Virginia and Leonard Woolf bought Monk’s
House, at Rodmell, near Lewes, in July 1919, when she was 37. It was an
old, weather-boarded house, disconcertingly austere by 21st-century
standards—no electricity or running water, no bathroom, a privy in the
garden, and only gradually did the Woolfs overcome these deficiencies.
It had three-quarters of an acre of garden, and this, certainly for
Leonard, seems to have been the prime attraction. It is clear that he
was the gardener-in-chief, with Virginia as an interested accomplice and
frequent assistant. There was already a fine orchard (apples, plums,
pears, cherries), and as time went on Leonard laid out the hard
landscaping—the creation of a garden composed of discrete areas, or
rooms, united by brick-paved paths, that is the basis of the garden as
it is today, now in the care of the National Trust.

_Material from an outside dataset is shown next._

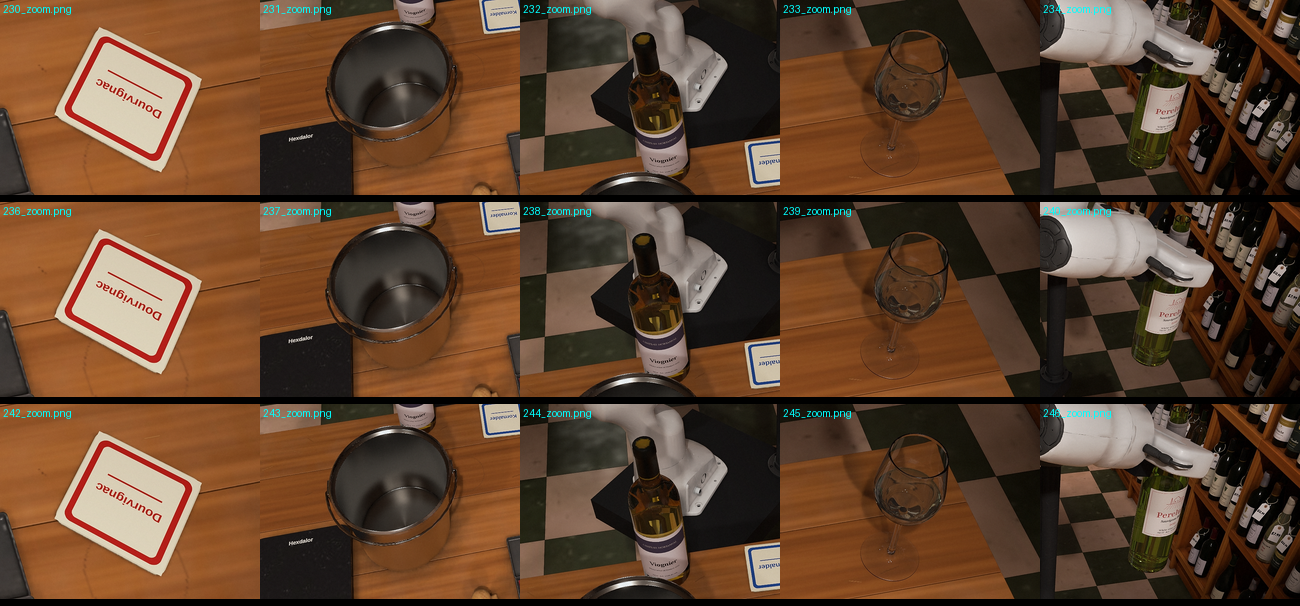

They evidently flung themselves at the
garden with immediate enthusiasm. In September 1919 Virginia wrote: “We
have been planting tiny grains of seed in the front bed, in the pious or
religious belief that they will resurrect next spring as Clarkia,
Calceolaria, Campanula, Larkspur and Scabious.” A list of annuals—a nice
mix except for the calceolaria, which fills me with horror, a nasty
bulbous yellow spotty thing which would have offended
the palette of otherwise pinks and blues. I do hope it failed to
resurrect. But that was evidently, for Leonard, the start of a tradition
of growing from seed; later, he had greenhouses.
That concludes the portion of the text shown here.